I am having troubles finding out $P(A)$ and $P(B)$ in the following problem:
The specificity of a test is $99.6\%$ and the sensitivity is $99.7\%$. $1\%$ is expected to have had an infection at some point. We are interested in the probability of having been infected . Define the events $A = \text{"Have had an infection”}$ and $B = \text{”test is positive”}$.
What are the odds for $A$ given the evidence $B$?
I know that I need to calculate $P(A|B) = \frac{P(B|A)P(A)}{P(B)}$ but how do I find $P(A)$ and $P(B)$ from the information given?

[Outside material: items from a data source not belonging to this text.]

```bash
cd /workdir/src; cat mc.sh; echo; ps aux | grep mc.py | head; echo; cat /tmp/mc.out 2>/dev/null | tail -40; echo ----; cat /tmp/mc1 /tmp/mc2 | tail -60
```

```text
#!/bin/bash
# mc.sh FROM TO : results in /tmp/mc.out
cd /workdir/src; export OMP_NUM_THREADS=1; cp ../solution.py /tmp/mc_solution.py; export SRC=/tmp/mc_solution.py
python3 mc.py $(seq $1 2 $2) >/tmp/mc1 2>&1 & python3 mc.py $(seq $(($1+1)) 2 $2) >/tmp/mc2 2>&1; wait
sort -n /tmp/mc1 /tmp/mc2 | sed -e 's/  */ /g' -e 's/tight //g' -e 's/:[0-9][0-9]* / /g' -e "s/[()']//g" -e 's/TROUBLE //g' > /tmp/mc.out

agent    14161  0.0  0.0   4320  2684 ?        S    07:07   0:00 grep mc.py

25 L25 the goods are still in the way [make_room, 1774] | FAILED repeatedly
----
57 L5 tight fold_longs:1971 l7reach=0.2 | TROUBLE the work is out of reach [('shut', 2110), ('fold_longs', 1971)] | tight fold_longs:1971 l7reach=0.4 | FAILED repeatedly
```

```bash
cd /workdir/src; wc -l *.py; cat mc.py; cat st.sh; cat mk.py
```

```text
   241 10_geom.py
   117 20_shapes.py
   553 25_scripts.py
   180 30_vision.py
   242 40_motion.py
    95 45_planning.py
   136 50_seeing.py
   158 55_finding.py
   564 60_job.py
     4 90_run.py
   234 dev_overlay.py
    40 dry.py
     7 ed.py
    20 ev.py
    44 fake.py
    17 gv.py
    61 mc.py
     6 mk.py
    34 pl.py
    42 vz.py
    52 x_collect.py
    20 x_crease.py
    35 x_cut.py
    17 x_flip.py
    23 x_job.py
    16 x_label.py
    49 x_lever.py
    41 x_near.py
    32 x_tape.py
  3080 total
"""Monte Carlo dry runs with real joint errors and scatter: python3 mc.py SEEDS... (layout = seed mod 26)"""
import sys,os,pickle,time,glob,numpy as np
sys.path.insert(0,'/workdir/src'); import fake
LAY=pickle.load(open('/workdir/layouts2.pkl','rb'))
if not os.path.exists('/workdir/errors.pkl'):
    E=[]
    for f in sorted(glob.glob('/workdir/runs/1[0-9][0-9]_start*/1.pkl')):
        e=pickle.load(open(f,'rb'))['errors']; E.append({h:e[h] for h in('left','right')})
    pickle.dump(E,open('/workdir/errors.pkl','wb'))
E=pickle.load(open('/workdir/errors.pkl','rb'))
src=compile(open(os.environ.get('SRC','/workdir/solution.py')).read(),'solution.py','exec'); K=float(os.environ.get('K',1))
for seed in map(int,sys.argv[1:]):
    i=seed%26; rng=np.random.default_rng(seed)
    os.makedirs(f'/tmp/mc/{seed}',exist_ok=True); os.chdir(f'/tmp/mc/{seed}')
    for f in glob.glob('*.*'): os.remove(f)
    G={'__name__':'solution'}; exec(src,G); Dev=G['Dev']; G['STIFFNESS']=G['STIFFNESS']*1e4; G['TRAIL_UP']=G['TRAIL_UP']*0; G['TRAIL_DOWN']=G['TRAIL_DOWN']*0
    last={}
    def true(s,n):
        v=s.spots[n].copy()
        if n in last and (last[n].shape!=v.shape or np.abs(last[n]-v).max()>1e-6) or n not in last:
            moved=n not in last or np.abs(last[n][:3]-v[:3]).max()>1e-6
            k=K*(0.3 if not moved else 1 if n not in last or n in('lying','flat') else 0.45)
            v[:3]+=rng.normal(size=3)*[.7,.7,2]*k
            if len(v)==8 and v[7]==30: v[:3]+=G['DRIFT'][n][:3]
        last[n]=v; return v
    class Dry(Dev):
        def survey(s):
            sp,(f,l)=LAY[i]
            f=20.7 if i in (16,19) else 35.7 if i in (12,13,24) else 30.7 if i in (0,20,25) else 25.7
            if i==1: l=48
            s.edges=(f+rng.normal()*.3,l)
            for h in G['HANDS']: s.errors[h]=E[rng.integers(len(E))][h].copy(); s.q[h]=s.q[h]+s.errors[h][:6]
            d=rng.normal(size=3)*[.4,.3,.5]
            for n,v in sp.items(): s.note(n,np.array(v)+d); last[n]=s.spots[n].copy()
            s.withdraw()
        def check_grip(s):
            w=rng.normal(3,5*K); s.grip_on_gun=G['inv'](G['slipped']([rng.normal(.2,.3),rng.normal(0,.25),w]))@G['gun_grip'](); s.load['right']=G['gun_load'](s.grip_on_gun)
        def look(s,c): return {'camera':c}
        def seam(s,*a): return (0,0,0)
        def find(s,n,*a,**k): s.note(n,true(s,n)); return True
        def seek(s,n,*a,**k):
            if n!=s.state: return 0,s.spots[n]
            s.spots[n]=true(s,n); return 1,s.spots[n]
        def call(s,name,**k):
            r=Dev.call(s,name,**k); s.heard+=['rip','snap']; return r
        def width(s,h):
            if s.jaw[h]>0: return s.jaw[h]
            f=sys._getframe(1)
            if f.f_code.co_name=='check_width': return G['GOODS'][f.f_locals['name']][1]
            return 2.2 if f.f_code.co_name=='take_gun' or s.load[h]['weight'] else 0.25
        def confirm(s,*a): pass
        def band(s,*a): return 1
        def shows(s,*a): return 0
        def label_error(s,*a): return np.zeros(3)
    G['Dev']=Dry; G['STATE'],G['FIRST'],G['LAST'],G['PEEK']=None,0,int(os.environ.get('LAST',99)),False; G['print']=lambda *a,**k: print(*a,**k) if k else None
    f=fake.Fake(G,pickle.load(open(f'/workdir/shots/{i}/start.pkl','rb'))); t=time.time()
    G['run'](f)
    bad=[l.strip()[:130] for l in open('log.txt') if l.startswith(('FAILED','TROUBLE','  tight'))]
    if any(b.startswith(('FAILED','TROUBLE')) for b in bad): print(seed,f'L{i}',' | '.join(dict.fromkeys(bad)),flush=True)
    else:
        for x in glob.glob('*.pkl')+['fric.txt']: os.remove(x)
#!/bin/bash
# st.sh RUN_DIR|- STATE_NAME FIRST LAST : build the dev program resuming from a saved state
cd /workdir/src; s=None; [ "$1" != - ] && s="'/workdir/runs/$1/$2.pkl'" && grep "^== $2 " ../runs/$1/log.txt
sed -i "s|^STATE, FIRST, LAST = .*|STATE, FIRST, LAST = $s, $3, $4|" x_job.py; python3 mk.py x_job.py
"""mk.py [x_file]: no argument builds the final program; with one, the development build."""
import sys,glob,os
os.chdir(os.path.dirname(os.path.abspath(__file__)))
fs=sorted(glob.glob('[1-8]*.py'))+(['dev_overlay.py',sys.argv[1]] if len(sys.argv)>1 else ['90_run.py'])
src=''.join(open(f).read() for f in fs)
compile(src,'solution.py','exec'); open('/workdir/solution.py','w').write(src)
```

In the information it is given that '$1\%$ is expected to have had it at some point', which in this question translates to $\mathbb{P}(A) = 0.01$.
A trick in using Bayes' formula is to rewrite the denominator in terms of conditional probabilities. That is, we can write: \begin{align*} \mathbb{P}(B) = \mathbb{P}(B | A^c)\mathbb{P}(A^c) + \mathbb{P}(B | A)\mathbb{P}(A) = (1-\mathbb{P}(B^c | A^c))\mathbb{P}(A^c) + \mathbb{P}(B | A)\mathbb{P}(A) \end{align*} and all the probabilities in the latter expression are given in the question.